Perseverance: from a ‘bad situation’ to being a Bobcat

Student veteran Edward Baiocco found his way through the military

By on November 7, 2017
Morgan Tencza | The Quinnipiac Chronicle

Edward Baiocco, 30, a Wilmington, Delaware native, freshman civil engineering major at Quinnipiac and student veteran, wants people to know that when life gets hard and you are feeling down, push through because anything is possible.

Baiocco attended Thomas McKean High School, home of the Highlanders. During his senior year at McKean, Baiocco dropped out of school and according to him, he wasn’t a very good student. He began to consider dropping out during his sophomore and junior years, but was officially out of school for senior year.
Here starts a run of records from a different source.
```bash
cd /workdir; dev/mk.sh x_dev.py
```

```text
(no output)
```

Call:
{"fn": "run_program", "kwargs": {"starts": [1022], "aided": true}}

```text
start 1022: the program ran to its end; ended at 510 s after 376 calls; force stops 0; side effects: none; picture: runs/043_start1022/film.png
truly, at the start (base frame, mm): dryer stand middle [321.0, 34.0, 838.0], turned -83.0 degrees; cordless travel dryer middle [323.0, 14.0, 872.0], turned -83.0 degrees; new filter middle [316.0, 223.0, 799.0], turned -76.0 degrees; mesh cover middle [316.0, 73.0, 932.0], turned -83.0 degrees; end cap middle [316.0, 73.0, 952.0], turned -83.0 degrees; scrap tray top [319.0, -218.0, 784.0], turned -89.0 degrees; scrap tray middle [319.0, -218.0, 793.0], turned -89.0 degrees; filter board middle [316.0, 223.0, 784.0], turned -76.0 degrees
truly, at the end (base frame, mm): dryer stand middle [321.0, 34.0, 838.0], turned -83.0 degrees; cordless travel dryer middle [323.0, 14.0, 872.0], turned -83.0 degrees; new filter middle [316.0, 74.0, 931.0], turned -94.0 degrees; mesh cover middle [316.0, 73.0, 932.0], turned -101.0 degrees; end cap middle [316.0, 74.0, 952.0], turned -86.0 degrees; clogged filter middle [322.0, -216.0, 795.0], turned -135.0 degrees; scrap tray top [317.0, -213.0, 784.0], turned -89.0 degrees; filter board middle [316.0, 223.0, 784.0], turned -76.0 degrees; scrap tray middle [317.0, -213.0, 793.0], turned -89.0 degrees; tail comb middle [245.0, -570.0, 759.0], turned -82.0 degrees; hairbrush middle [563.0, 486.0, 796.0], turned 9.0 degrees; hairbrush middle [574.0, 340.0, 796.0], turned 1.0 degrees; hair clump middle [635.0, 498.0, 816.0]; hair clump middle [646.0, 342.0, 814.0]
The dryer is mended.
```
After dropping out, Baiocco began working with a construction company that built decks and additions to homes. He later went back to school to get his GED diploma.

After watching his father and grandfather serve in the military with admiration, Baiocco decided to follow in their footsteps and join. He began accumulating college credits in the military, as boot camp credits transferred to college credits.

Baiocco began boot camp in the Great Lakes. After, he moved to Meridian, Mississippi, where he worked as an aviation maintenance administrationman.

“I took care of logbooks for aircrafts, kept track of parts, dealt with work orders for maintenance and things like that,” he said.

From Mississippi, Baiocco was stationed in San Diego, Oklahoma City and Jacksonville, Florida.

During his service, he was motivated by having some type of career.

“I found out quick that it wasn’t going to be easy to get a good job making good money, you know, right out of high school,” Baiocco said, “So, I decided to go do something to change my life. And because my father and grandfather had pursued it, too.”

Now, he is motivated by being the best version of himself that he can be.

“I just want to try to improve,” Baiocco said, “Every day I try to do something that can push me another level higher.”

Despite serving in the Navy for eight years and traveling the world, Baiocco said there is still a lot he has to do in his life, including finishing school. He describes being a student veteran as an “interesting” experience.

“Sometimes I can feel out of place… but I know what the end goal is and I know that it’ll be beneficial to me,” Baiocco said.

He benefits from getting different perspectives of the younger students. As any soldier does, Baiocco gained a lot of knowledge and many skills during his time in the military.

“You learn a lot of discipline in the military,” Baiocco said. “It just gives you (a) more well-rounded outlook on things. You can work through situations, solve problems and stuff better.”

He said he was not disciplined in high school.

“(The military) made me a more well-rounded person,” he said.

Baiocco has been reacquainting himself with civilian life for a year and a half.

“It was a little different at first,” Baiocco said, “You’re used to wearing a uniform every day.”

Baiocco is proud of the gratitude he has received since returning home..

“It makes me happy and it makes me proud. I’m very proud that I’ve served my country,” he said.

According to Baiocco, Quinnipiac’s Student Veterans Organization (SVO) does a lot for veterans on campus. The organization provides a lounge just for veterans, along with a network between other veterans on campus, he said. SVO also helps veterans get involved with activities.

Tyler DuBois, a fellow member of the SVO, met Baiocco last year at a transfer student seminar. DuBois said they talked about their hobbies, hockey and their military experience. Since the school year started, DuBois said he and Baiocco have become good friends.

Outside of school, Baiocco is a fan of Philadelphia sports teams, specifically the Philadelphia Flyers.

Morgan Tencza | The Quinnipiac Chronicle

“I watch a lot of hockey, play a lot of hockey,” Baiocco said.

He also goes on walks and spends time with his two dogs and girlfriend. Baiocco is a big hockey fan, and is co-captain of the recently-created Student Veteran Intramural Hockey Team, according to DuBois.

Off the ice, Baiocco expresses himself through his tattoos.

“I have a lot (of tattoos) that have to do with family. And I have a lot that do with Navy and everything,” Baiocco said. “(The tattoos are) just my journey through life.”

Baiocco said his goals now include finding a job where he is truly happy and very involved. He wants to feel like he is part of a team.

He has admittedly made notable changes in his life. From the streets of Wilmington to the Navy and now majoring in civil engineering, Baiocco has taken the initiative to turn his life around.

Baiocco is not the only person that notices his motivation. DuBois said he sees Baiocco strive towards becoming a civil engineer.

Baiocco advises younger students to not think of college as a chore and be enthusiastic about learning. He said not to be afraid to step outside of your comfort zone and try new things.

After coming from what he calls a “bad situation,” considering the track he is on, Baiocco advocates for perseverance.

“What I’m trying to say is… anything is possible if you put your mind to it,” he said.

DuBois said Baiocco’s personality is what makes him so valuable to the community.

“His military experience, maturity and willingness to learn makes him an excellent student and a valued member at Quinnipiac,” DuBois said, “I know Eddie would help anyone out who needs a hand, and is a hard-working individual.”